Clemencies are a good thing, so I feel bad about using a negative-sounding headline. But it's important, because these few additional actions still leave George W. Bush far behind other presidential administrations in use of the pardon powers, even behind the pardon-parsimonious George Herbert Walker Bush. Interestingly -- and perhaps not coincidentally -- the US Pardon Attorney's office has not updated the sections of their web site listing clemency recipients and statistics since the end of the Clinton administration. They don't even include George W. Bush in the list of presidents. (I've saved copies of those two pages to prove it, in case they finally get around to updating those pages.)

More importantly, we've heard from list members whose family members have clemency petitions in that not only have their loved ones not been released, they haven't even heard back from the office with any decision, not even a "no." If I remember correctly, FAMM has charged that the backlog in the office is literally in the thousands.

Come on George, I've said it before, and I'm saying it again -- WE WANT PARDONS!!!!

Drug War Issues Clemency
Politics & Advocacy Executive Branch

There are more

Actually, that's not a complete list of the drug offenders pardoned/commuted by Bush.

http://ap.google.com/article/ALeqM5i9XadTvxLoZX6crig6QD5e4-U3TwD8TFKBP00

Has anybody noticed that there seems to be a slight turning of the tide in the WoD? I wonder what's going on.

What's going on??? To get a pardon

Who do you have to know? And how much does it cost? Why do Prez's pardon anyway? Must be the $$$$. Turning tide?... a sea change ,a reversal of the pendulum,a blowin' in the wind?...yeah, but ... I do notice that "news" now shows both sides more often. The playing field is leveling some, as compared to say...2003. Maybe 2009 will see layoffs within the ONDCP. LEAP has been a huge help,I think. Whistleblowers are good. The firsthand knowledge speakers are like gravity...hard to beat.

Yay! No more pardons!

I want a pardon. I have a certificate of rehabilitation, but I want a pardon. I now see the importance of having the right to own guns, and my certificate doesn't restore that right to me. I want a full pardon. But wait! I don't need one now! The advances in criminology have removed the need of denying an ex-felon gun ownership, the ballistic/forensic science has made the use of guns in successful crimes almost non-existent. They even want to put ID imprints on shell cartridges now, there is just no way to use a gun in a successful crime.

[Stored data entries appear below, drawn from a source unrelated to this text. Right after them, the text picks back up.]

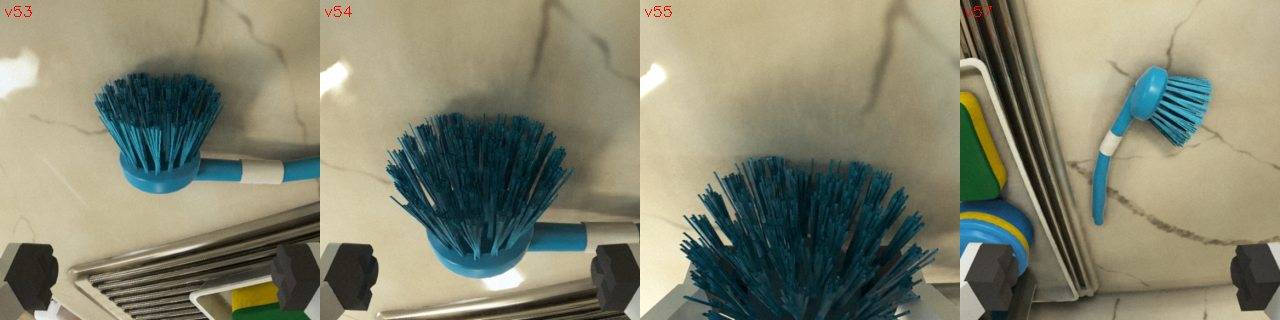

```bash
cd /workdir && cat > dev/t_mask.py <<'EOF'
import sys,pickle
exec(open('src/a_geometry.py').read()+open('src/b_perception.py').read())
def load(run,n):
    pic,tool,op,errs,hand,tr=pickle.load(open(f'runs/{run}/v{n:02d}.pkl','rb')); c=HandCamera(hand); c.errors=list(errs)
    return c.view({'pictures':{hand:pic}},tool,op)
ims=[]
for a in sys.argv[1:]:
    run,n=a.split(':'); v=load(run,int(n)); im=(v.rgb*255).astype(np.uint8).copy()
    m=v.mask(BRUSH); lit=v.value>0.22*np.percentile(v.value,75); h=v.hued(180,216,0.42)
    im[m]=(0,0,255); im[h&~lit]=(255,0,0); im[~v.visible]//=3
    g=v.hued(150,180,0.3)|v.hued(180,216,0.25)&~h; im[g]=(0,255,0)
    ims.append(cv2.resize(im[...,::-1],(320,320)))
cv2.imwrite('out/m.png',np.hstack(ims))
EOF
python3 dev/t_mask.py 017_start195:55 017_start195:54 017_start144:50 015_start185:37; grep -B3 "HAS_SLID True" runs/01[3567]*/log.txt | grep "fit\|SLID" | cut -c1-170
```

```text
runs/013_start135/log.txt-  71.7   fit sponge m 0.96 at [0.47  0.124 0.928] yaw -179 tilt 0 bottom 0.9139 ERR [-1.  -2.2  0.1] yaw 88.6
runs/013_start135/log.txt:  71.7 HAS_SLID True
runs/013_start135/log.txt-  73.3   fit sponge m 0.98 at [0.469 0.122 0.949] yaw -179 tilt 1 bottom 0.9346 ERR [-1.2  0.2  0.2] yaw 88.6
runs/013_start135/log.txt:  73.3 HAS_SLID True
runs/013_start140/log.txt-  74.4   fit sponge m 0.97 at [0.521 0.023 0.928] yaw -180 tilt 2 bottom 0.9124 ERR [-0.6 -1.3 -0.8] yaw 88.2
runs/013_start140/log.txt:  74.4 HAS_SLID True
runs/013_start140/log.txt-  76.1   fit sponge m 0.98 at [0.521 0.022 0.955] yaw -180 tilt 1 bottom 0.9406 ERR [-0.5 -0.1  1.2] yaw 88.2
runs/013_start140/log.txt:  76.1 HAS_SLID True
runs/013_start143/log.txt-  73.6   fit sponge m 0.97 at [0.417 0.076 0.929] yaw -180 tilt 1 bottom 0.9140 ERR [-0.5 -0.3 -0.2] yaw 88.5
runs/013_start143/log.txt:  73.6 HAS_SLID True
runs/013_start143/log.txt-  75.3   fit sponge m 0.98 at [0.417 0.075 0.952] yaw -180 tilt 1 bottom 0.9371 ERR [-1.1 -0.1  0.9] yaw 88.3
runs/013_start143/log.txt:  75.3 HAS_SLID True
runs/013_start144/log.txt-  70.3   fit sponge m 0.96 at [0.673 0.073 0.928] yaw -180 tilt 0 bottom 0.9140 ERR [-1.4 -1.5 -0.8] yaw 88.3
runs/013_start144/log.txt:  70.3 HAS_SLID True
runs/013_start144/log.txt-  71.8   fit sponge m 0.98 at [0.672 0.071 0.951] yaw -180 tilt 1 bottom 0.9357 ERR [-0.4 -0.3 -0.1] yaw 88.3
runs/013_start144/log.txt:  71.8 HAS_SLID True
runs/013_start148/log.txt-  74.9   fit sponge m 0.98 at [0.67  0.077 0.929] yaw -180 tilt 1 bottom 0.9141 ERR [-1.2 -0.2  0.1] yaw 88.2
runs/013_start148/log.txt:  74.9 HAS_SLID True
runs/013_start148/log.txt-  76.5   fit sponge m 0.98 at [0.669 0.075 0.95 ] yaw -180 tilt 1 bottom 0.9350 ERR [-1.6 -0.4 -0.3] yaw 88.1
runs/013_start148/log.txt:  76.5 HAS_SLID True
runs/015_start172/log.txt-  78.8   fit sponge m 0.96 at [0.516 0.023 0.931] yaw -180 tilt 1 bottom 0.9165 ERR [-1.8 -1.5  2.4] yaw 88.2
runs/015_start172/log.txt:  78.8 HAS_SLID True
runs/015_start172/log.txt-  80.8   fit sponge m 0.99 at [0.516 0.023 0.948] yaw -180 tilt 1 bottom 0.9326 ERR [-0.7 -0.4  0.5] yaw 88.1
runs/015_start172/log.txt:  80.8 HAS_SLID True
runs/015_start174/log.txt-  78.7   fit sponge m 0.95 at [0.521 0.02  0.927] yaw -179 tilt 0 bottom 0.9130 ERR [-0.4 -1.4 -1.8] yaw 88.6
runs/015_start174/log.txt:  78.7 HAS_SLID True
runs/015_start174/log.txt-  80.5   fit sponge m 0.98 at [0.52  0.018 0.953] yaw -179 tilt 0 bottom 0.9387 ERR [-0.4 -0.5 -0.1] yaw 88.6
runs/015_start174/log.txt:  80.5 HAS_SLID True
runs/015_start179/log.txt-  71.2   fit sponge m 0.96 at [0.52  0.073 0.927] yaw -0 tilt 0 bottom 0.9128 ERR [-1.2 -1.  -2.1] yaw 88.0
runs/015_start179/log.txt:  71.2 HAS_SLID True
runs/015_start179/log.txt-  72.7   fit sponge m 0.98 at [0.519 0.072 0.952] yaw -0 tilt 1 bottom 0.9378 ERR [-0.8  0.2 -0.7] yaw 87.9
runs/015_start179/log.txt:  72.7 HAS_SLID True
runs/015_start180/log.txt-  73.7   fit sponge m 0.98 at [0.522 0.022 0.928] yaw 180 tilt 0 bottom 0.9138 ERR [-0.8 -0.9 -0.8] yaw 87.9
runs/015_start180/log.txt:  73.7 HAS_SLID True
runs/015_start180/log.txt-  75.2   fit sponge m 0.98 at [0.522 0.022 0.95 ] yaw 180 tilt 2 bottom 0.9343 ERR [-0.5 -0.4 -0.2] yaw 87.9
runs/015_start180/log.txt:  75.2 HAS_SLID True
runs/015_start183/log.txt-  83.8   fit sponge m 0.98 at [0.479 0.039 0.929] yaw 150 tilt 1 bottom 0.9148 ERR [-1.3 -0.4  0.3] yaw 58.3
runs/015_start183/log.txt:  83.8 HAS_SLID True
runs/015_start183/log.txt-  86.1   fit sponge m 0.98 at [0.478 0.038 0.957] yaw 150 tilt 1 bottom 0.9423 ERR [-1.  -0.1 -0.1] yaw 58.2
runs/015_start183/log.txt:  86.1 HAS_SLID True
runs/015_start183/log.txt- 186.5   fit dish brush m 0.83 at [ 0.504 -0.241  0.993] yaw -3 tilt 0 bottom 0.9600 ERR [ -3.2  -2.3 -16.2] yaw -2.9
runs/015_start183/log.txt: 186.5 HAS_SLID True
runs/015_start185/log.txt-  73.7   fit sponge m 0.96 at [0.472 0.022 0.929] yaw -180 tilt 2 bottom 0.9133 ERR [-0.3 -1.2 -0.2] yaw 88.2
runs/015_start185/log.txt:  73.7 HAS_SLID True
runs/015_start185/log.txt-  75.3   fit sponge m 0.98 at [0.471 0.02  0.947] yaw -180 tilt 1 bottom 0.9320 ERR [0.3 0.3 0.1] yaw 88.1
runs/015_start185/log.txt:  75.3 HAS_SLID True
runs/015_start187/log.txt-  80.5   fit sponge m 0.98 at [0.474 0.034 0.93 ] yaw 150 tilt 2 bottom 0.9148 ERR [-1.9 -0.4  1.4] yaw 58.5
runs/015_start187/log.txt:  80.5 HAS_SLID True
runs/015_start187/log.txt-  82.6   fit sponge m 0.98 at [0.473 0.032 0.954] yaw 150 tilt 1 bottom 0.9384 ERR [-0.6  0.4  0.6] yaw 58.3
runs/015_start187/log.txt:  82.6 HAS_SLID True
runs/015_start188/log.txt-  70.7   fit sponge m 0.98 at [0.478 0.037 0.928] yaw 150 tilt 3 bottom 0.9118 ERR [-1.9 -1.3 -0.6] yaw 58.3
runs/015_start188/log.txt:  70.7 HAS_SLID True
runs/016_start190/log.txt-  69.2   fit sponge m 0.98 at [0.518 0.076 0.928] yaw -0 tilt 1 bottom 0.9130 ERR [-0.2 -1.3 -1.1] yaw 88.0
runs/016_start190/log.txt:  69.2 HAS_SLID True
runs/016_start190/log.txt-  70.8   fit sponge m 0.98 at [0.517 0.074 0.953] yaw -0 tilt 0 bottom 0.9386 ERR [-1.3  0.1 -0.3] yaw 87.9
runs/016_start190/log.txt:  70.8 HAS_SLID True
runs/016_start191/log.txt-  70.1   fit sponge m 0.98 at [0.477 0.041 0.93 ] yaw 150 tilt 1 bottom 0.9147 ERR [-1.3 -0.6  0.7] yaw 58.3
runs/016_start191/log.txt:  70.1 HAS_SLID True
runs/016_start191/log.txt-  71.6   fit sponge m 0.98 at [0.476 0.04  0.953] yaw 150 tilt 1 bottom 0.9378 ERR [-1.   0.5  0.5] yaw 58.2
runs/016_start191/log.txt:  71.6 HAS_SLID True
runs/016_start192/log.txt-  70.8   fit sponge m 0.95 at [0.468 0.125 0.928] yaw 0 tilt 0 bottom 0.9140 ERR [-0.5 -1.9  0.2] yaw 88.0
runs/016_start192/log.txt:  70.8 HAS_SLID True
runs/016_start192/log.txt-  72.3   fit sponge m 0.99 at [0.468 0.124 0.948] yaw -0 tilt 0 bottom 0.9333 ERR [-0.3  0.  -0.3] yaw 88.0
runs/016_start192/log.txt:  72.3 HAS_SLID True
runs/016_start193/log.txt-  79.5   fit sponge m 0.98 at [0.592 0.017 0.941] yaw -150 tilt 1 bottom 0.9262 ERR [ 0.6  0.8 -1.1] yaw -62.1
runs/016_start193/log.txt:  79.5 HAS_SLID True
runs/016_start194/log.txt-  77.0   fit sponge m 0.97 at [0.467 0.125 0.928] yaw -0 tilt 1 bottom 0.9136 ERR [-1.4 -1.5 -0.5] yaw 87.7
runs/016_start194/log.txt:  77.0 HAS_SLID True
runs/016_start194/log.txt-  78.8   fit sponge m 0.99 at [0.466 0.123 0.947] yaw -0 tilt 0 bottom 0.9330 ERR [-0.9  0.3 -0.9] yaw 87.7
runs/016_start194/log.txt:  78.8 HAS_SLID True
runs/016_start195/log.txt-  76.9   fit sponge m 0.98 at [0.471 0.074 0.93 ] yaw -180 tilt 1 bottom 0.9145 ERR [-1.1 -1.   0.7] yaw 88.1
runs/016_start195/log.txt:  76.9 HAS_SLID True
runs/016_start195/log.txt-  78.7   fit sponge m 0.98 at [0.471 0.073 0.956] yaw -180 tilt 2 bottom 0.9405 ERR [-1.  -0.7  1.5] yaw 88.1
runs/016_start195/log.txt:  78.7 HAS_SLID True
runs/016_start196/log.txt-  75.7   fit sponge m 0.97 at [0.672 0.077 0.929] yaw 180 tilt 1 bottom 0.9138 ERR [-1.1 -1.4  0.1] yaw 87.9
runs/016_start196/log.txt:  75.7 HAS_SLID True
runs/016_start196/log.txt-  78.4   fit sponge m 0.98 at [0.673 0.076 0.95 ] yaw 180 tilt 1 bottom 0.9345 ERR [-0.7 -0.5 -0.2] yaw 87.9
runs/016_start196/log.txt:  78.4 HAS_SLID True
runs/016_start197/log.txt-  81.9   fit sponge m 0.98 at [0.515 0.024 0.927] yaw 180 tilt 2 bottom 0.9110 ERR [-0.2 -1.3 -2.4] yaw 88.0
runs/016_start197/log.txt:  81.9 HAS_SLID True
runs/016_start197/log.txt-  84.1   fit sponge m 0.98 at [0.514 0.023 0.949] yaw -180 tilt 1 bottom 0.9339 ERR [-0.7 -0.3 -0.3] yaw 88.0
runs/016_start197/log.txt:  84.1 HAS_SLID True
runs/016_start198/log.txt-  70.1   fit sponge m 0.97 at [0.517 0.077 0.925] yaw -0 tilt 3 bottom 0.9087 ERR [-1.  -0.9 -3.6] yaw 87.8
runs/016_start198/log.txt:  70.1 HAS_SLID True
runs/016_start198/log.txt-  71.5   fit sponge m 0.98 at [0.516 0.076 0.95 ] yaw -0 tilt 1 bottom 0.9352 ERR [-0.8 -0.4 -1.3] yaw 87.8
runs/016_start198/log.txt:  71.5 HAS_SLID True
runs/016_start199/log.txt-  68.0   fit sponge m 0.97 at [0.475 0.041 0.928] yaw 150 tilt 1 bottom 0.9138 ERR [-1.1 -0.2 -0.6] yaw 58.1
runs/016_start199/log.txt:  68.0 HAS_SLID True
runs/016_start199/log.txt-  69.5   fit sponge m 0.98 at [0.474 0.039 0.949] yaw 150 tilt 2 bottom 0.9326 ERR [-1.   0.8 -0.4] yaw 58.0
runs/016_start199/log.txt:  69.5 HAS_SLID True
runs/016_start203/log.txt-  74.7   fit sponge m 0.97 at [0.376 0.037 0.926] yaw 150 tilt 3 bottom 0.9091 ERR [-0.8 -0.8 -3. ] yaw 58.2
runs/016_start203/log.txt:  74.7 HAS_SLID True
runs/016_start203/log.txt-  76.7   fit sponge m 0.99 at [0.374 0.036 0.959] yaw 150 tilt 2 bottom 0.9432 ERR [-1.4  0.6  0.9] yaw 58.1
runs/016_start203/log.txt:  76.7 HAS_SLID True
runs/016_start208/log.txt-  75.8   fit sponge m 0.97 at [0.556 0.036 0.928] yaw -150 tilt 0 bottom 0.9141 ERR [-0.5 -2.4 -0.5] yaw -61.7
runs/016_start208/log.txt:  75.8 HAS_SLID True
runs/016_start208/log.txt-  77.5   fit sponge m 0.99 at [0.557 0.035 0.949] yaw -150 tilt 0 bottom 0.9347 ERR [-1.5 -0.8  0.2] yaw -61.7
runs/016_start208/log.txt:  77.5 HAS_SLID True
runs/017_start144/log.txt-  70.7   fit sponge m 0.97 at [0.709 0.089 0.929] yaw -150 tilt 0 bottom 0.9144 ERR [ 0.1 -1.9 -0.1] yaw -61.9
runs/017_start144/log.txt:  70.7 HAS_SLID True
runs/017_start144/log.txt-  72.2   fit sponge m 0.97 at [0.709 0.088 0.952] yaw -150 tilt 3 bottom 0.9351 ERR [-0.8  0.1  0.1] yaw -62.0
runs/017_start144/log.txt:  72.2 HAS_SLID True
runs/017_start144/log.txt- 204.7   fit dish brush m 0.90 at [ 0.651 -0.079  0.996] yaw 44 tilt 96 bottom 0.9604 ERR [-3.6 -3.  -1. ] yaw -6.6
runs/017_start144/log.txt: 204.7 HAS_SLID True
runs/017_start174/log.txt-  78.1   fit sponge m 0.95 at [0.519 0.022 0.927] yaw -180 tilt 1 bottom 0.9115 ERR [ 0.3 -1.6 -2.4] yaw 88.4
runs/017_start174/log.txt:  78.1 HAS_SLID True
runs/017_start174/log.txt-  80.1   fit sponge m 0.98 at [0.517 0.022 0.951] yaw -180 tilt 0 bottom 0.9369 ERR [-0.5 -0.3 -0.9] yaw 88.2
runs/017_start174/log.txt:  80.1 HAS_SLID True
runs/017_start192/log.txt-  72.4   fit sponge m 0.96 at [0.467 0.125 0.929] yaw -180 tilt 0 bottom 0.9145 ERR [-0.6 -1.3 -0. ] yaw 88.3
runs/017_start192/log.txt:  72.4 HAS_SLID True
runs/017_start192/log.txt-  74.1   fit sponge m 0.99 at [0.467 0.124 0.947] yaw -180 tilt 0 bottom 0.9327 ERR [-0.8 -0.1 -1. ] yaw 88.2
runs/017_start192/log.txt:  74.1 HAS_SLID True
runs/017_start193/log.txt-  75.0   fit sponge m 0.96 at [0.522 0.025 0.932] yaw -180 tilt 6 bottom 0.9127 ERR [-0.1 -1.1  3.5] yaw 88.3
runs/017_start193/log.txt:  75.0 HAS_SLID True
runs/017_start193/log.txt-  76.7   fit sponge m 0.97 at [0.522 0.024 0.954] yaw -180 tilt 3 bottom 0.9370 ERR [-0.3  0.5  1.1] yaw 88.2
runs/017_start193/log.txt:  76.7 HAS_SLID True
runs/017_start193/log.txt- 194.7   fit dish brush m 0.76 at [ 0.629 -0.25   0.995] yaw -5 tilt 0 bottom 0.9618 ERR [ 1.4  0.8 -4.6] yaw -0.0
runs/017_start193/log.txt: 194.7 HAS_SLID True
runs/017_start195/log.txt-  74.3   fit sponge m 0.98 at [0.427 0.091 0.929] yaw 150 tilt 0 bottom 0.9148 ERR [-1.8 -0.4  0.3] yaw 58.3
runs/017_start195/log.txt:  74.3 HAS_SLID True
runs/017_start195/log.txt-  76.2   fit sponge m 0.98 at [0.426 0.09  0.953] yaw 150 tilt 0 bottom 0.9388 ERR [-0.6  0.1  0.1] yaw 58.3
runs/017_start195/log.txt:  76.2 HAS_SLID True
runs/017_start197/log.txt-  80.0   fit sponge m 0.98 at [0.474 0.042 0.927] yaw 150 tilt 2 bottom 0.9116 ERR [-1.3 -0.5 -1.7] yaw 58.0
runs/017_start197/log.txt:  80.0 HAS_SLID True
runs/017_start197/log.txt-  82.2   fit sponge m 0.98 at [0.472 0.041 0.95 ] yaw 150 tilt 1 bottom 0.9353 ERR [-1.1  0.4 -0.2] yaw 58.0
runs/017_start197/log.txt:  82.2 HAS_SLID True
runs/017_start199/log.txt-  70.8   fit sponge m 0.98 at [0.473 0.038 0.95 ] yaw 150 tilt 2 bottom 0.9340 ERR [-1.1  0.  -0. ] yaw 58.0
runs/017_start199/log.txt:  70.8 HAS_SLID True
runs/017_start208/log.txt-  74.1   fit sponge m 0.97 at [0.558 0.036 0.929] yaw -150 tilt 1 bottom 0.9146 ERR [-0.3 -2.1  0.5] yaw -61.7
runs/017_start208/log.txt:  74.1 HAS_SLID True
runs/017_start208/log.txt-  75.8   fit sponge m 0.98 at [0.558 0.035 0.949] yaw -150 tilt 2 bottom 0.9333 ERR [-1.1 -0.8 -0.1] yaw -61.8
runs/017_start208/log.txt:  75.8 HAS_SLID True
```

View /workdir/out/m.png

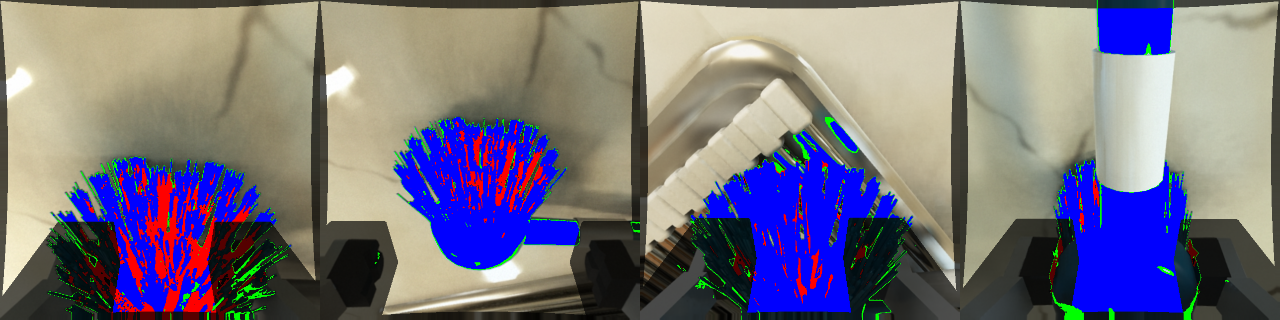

Now then, due to this there is no need to deny an ex-con the right to keep and bear arms. He wouldn't be stupid enough to use one in a crime, he knows that he'd be immediately caught. So, thanks to science, the requirement to have a full pardon to purchase guns is gone, an ex-felon need only gain a certificate of rehabilitation to prove his re-entrance to citizen land, to prove his worth to society. The same science that led to trigger locks and the like has also led to the end of an antiquated form of punishment, the "pardon." Which, by the way, is something very few felons see.

Who needs a pardon? No one I know. A certificate of rehabilitation is good, but rare, also (I got one but I'm not really guilty. That helped, I guess, but to get a certificate or pardon you have to be guilty. I'm not guilty, so maybe I'm not supposed to have it, but I'm not giving it back). So maybe the new requirement for gun ownership is just getting off of parole. Yay!